Dans la colonne de gauche, le texte du rapport annuel sur les droits de l'homme du Parlement européen. A droite, la version modifiée défendue par MAM.

Selon les ONG, l'Arabie Saoudite a procédé à 79 exécutions (essentiellement par décapitation) en 2013 - contre 69 en 2009. Quant au Koweit, il a mis fin en 2013 à six années de non application de la peine de mort. "La diplomatie européenne veut que l'on ne cite pas nommément les pays, mais uniquement les régions et cela afin de préserver certaines de nos relations avec lesdits pays", s'est défendue Michèle Alliot-Marie sur son compte Facebook, le 27 janvier. 

Une règle qui existe, certes, entre pays européens (éviter de "nommer et blâmer"), mais qui ne s'applique en aucun cas pour les pays extérieurs à l'Union, a fortiori en matière de droits de l'homme. 

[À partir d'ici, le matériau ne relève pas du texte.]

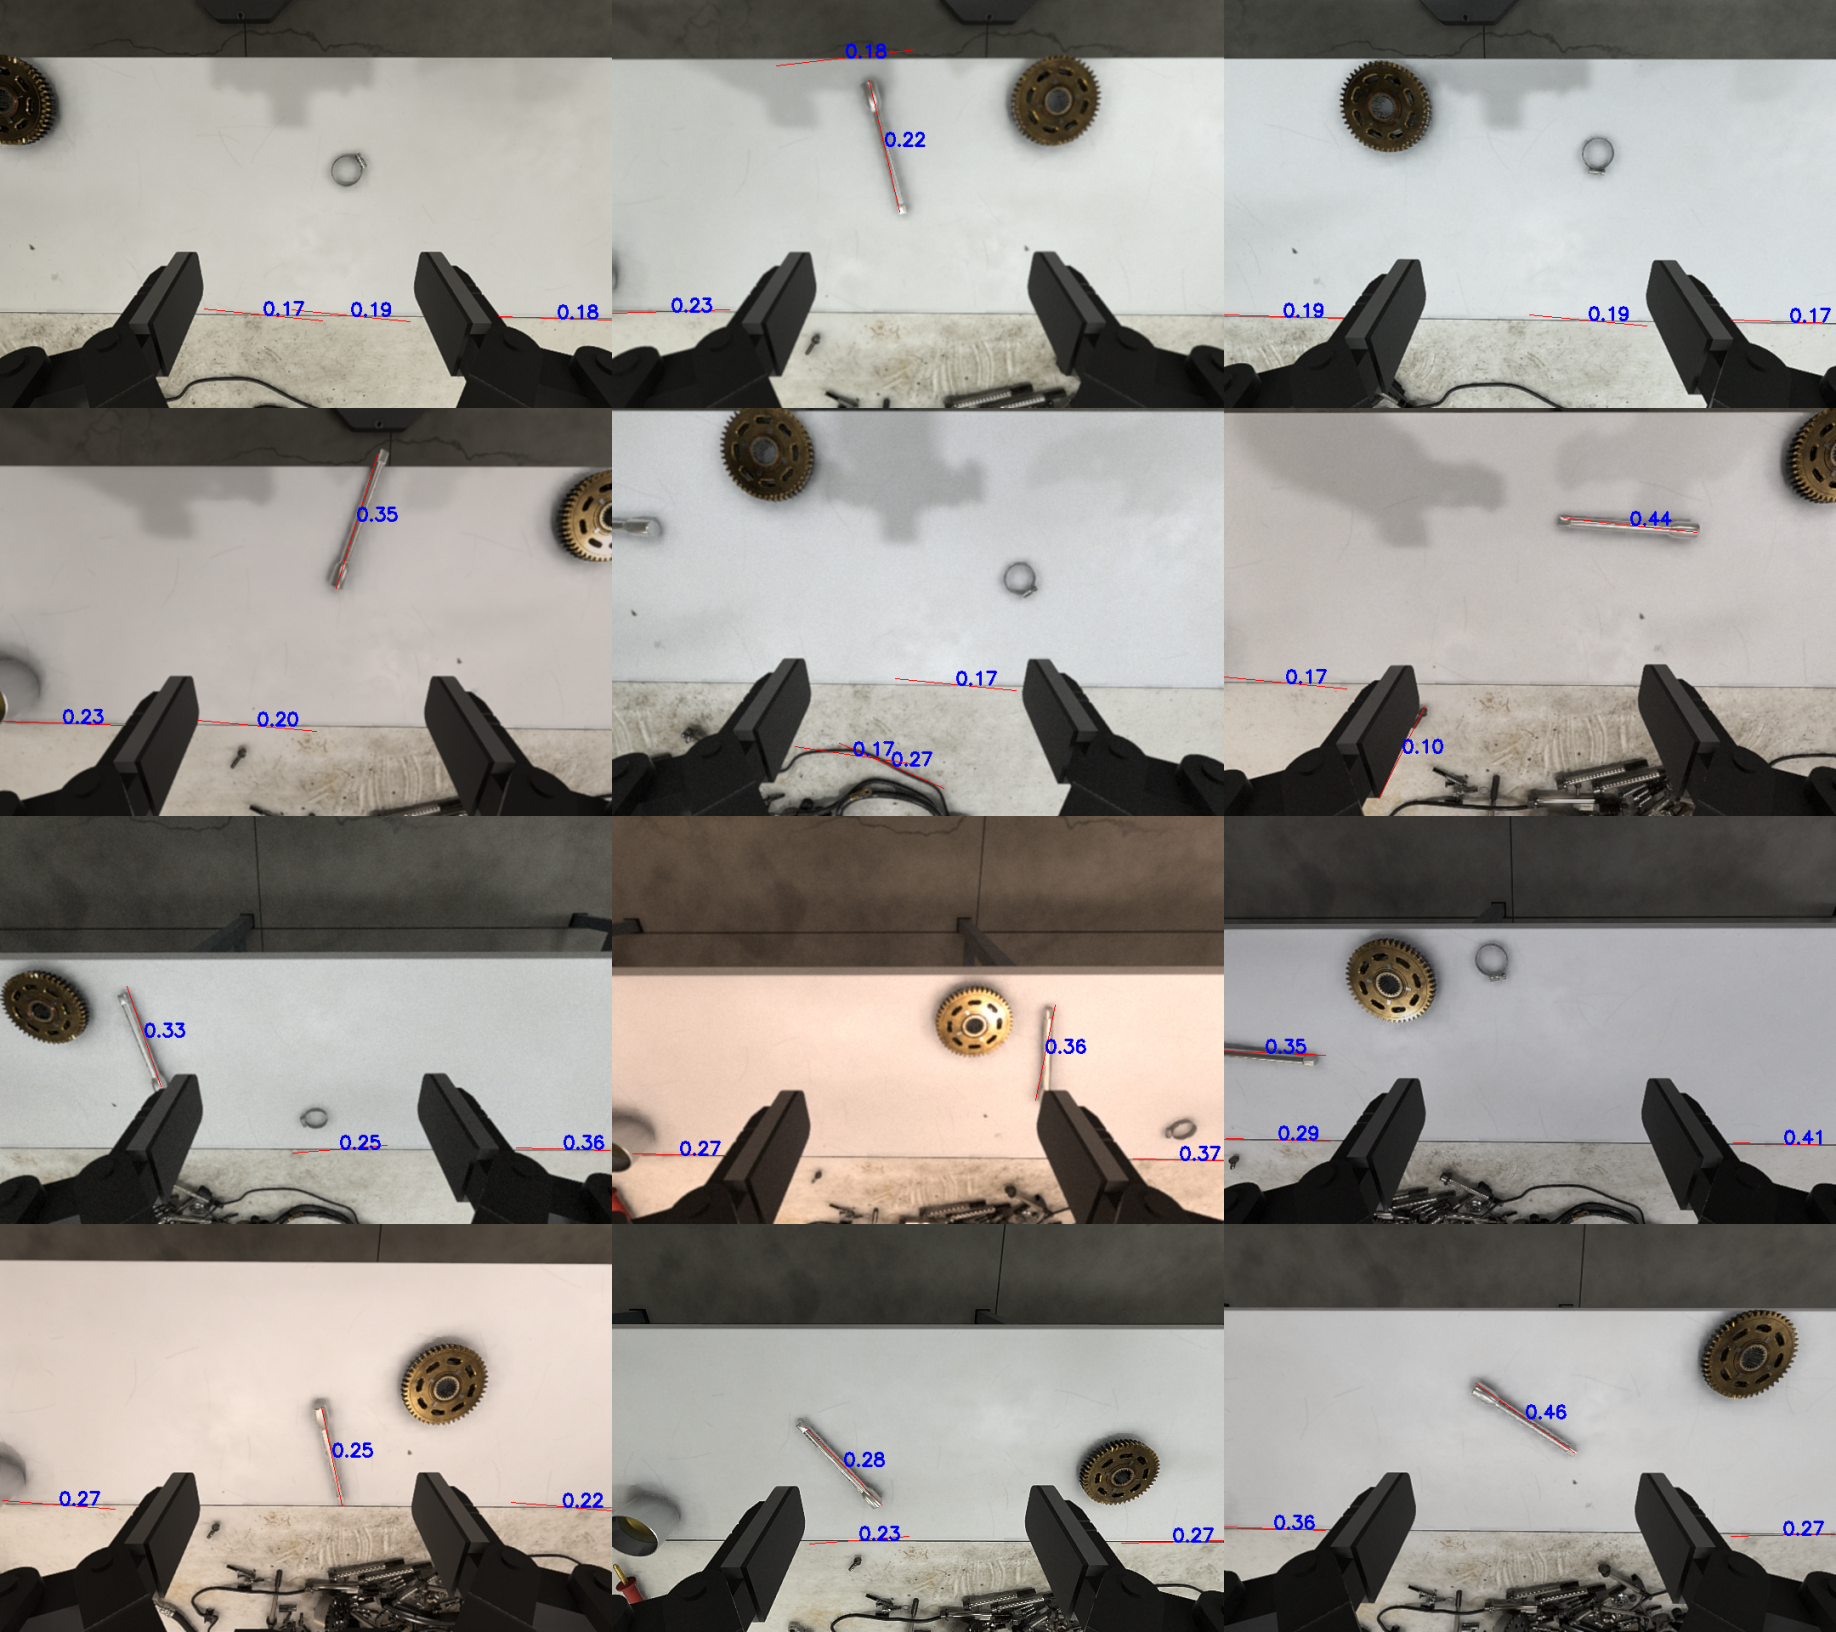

Autre argument avancé par MAM: "Dans cette région du monde (la péninsule arabique), d'autres pays que l'Arabie Saoudite ou le Koweït sont directement concernés lorsque l'on parle d'atteintes aux droits de l'homme. Ils n'étaient pas cités dans le texte initial, raison pour laquelle j'ai souhaité que l'on retire les mentions exclusives de seulement deux pays, pour se concentrer sur toute la région qui doit appeler notre totale vigilance et notre détermination en matière de respect des libertés et des vies humaines". 

Etonnante défense, car dans l'amendement déposé par MAM au Parlement européen, aucune "région" n'est citée, en lieu et place de l'Arabie Saoudite et du Koweit. Ce texte sera examiné lundi prochain, en commission des Affaires étrangères.